Она так любила танцевать, его Фрина. Так любила танцевать.
Анна металась по комнате. Семен сидел на стуле, спина прямая, плечи развернуты.
Она будто на допросе, а он — палач.
— Анна! Не беситесь! Обождите.
— Я не бешусь. Я — не понимаю!
— Анна, я все сказал. Это наше с Алей решение.
— Ваше! Ва-ше! — Прекратила беготню. Мазнула искаженное лицо пятерней. — А — Ника?!
— Ника останется с вами. Если вы хотите.
— Если я хочу! — Воздуха не хватало. Ловила ртом. — А Нику мы не спросим, так?!
— Спросим. Почему ж не спросим.
Поднялся со стула. Прямой по-солдатски, по-военному. Вышколили его таки эти красные генералы. Какая выправка, хоть сейчас на парад на Красную площадь.
Там ведь сейчас парады, парады, одни парады.
На площадях — парады. Все в белых маечках, в белых носочках. Тряпичные туфли мелом намазаны. По старой брусчатке новые поколенья маршируют. Красные звезды на башнях Кремля!
А в деревнях — голодуха. А в тайге — лагеря, бараки.
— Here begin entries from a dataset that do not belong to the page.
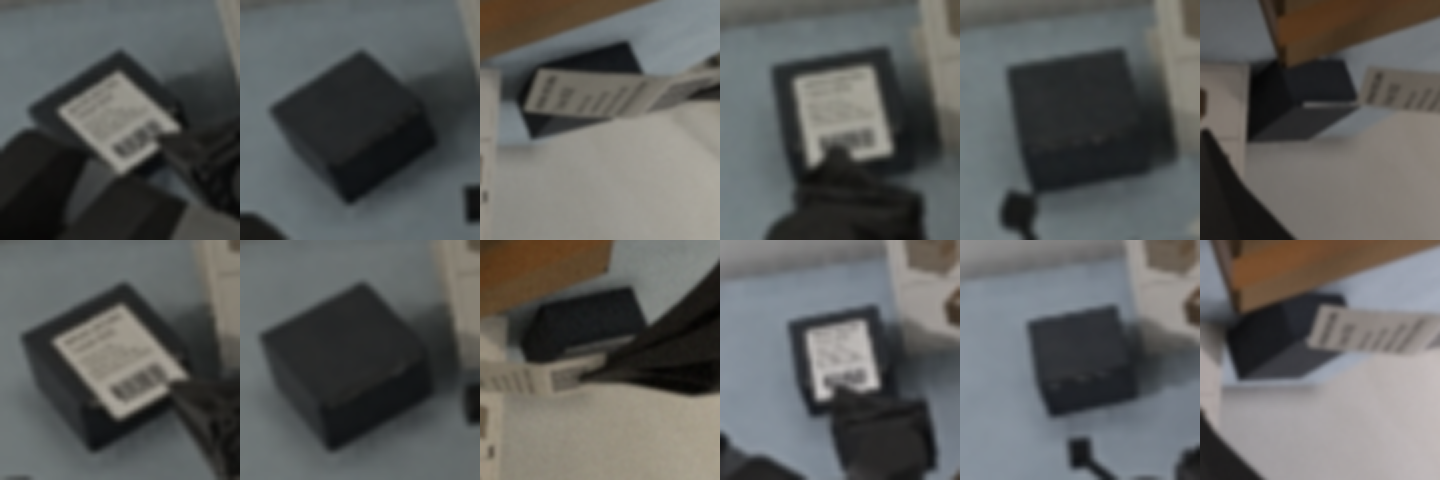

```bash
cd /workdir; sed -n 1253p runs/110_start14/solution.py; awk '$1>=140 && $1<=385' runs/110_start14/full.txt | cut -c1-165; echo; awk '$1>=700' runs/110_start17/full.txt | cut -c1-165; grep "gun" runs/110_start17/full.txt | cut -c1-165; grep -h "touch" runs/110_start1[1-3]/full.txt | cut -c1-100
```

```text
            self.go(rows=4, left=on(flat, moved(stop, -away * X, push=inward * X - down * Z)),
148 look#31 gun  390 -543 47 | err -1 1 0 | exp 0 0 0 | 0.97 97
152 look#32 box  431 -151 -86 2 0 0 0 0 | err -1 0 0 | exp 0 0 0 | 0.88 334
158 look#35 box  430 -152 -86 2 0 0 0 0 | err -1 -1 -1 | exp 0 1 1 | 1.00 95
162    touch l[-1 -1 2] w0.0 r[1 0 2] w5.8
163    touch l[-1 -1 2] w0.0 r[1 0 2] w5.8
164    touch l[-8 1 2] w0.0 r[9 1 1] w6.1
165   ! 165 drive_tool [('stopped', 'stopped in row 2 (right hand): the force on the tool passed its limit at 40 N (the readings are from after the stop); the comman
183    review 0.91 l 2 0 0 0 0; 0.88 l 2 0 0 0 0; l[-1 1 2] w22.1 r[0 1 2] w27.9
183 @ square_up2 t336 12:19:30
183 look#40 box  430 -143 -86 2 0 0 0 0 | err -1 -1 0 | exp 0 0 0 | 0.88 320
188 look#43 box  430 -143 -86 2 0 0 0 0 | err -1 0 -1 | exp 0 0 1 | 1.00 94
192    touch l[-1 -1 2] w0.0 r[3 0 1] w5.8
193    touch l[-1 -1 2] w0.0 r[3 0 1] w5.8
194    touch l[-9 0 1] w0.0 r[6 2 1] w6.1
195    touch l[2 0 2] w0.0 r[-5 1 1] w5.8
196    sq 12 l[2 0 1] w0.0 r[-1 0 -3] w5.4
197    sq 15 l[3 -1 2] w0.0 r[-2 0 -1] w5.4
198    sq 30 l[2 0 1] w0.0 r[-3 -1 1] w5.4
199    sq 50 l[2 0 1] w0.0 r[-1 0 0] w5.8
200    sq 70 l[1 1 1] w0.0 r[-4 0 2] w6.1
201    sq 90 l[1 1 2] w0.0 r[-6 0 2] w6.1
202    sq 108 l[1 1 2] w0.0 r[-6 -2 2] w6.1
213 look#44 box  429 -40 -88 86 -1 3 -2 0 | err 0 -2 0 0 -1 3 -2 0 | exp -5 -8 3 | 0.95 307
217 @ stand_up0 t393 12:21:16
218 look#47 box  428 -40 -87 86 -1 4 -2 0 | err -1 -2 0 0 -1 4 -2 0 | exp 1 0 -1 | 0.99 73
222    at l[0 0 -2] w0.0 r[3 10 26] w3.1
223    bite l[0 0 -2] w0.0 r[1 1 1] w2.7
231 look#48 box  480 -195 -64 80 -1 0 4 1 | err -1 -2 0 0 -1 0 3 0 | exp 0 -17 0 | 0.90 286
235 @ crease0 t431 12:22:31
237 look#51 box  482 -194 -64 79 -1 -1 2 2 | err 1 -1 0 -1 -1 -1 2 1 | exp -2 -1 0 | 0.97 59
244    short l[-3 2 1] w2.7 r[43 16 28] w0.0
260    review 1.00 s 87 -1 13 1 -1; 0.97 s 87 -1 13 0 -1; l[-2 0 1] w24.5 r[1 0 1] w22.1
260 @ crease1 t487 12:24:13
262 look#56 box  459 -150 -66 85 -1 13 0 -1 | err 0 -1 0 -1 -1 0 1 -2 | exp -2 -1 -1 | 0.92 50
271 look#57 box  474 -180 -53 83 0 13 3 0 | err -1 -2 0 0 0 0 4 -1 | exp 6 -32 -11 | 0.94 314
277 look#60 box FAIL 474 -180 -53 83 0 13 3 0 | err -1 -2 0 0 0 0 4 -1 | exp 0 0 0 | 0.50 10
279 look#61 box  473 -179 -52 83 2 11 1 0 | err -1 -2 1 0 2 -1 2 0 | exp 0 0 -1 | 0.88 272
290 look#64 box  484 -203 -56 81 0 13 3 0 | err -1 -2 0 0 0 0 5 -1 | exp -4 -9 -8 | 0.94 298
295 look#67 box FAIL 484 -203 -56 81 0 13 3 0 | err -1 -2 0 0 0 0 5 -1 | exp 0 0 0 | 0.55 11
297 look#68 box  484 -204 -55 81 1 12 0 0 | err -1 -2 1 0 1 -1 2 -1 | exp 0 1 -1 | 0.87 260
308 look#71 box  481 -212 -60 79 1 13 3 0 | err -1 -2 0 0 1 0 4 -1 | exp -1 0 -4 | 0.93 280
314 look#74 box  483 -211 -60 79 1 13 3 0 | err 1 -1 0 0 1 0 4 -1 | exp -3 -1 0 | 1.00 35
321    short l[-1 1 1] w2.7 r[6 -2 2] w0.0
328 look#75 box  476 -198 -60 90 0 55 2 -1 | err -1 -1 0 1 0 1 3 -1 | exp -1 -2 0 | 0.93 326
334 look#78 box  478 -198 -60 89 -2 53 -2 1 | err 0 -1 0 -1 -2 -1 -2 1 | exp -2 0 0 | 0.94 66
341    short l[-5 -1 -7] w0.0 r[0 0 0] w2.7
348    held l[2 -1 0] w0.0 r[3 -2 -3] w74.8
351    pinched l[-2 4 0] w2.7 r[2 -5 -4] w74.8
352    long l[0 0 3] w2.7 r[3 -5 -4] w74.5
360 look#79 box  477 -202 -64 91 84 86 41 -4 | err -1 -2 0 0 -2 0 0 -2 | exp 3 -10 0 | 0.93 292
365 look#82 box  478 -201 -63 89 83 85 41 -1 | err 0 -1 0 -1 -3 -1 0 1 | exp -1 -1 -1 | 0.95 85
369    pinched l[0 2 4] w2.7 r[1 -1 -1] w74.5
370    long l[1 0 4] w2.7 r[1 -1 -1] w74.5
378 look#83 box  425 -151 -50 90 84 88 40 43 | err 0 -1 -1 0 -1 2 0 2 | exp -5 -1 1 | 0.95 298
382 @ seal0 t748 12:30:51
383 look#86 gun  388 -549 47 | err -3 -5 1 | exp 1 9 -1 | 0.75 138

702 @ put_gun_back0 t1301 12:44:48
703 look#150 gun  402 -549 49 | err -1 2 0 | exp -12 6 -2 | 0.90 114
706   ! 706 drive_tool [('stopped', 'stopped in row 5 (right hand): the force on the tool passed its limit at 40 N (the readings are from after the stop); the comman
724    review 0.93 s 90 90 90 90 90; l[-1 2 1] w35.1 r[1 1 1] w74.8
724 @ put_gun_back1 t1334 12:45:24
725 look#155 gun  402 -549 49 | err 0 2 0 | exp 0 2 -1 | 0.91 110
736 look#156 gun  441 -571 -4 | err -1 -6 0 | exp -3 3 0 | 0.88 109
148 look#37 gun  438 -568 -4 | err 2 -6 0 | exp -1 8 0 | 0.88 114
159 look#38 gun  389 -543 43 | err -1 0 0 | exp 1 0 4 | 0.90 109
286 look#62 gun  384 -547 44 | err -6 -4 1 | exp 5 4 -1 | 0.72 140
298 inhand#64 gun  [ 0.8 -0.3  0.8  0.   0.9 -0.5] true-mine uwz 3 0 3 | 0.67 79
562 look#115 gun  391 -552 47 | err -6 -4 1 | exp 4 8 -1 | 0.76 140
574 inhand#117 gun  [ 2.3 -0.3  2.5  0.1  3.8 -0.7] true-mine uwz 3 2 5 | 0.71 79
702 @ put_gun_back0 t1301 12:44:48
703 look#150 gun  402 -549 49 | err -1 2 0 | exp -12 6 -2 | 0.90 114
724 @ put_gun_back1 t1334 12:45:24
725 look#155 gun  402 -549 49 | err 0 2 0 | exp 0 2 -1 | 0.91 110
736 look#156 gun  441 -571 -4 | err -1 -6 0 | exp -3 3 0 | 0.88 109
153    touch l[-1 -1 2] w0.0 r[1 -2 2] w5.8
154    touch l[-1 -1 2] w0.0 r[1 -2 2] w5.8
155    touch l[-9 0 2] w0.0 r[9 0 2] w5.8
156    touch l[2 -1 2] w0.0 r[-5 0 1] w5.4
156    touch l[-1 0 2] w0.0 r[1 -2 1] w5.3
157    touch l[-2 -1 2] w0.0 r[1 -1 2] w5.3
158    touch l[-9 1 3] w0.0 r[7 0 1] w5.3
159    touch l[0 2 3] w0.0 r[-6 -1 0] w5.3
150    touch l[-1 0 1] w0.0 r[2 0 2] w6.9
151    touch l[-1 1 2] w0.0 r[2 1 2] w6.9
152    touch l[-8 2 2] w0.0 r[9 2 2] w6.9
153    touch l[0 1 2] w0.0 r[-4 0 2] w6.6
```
А в городах — ночами — страх бродит по улицам, захлестывает горло петлей.
— Ника! Иди сюда!
Мальчик нехотя встал из-за стола — делал вечные уроки, — подошел, набычив крутой, в русых кудряшках, лоб.
— Ника, ты хочешь поехать в СССР?
Вздохнул. Глядел на мать и отца исподлобья.
— В гости? Или жить?
— Хороший вопрос. — Семен хрустнул пальцами. — Жить. Вернуться. Насовсем. Или ты у нас уже француз?
— Семен! — Анна возвысила голос. — Это бесчестно, вот так…
Гордон шагнул к сыну, положил твердую узкую руку мальчику на кудрявую золотую голову. Анна глядела на руку мужа. «У него пальцы пианиста. И пальцы стрелка. Стреляет — не промахнется. Я знаю».
— Анна, послушайте. НКВД даст мне в СССР льготы. Мы с Алей устроимся, все будет прекрасно. Будем лечиться в кремлевской больнице… питаться в кремлевской столовой. Получать хороший паек. Анна, колбаска, фрукты, икра. Анна, вы приедете с Никой, как только… Анна, я…
Он видел — она не слушает его, не слышит.
Крикнула задушенно:
— Семушка! Вас там убьют!
Крик оборвался, будто ей рот подушкой заткнули.
Семен пожал плечами. Ника смотрел серьезно, мрачно. «У него глаза старика», — внезапно подумала Анна.
— Не закатывайте истерику.
Анна уже взяла себя в руки. С лица медленно сходила краска ярости, ужаса. Им ничего не докажешь. Что их ждет там? А что их ждет здесь? Алю — дрыганье ногами в классе мадам Козельской, потом кабаки, варьете, кафешантаны, и счастье, если брак, хоть какой, хоть с клошаром, и жуть — если пойдет по рукам? Нику — работа разносчиком молока, продавцом газет, грузчиком в «Halles»? Университет он не окончит: у них с Семеном таких денег нет и не будет. Разве что в Прагу ему возвращаться: там, по слухам, русские эмигранты сами для себя университет открыли.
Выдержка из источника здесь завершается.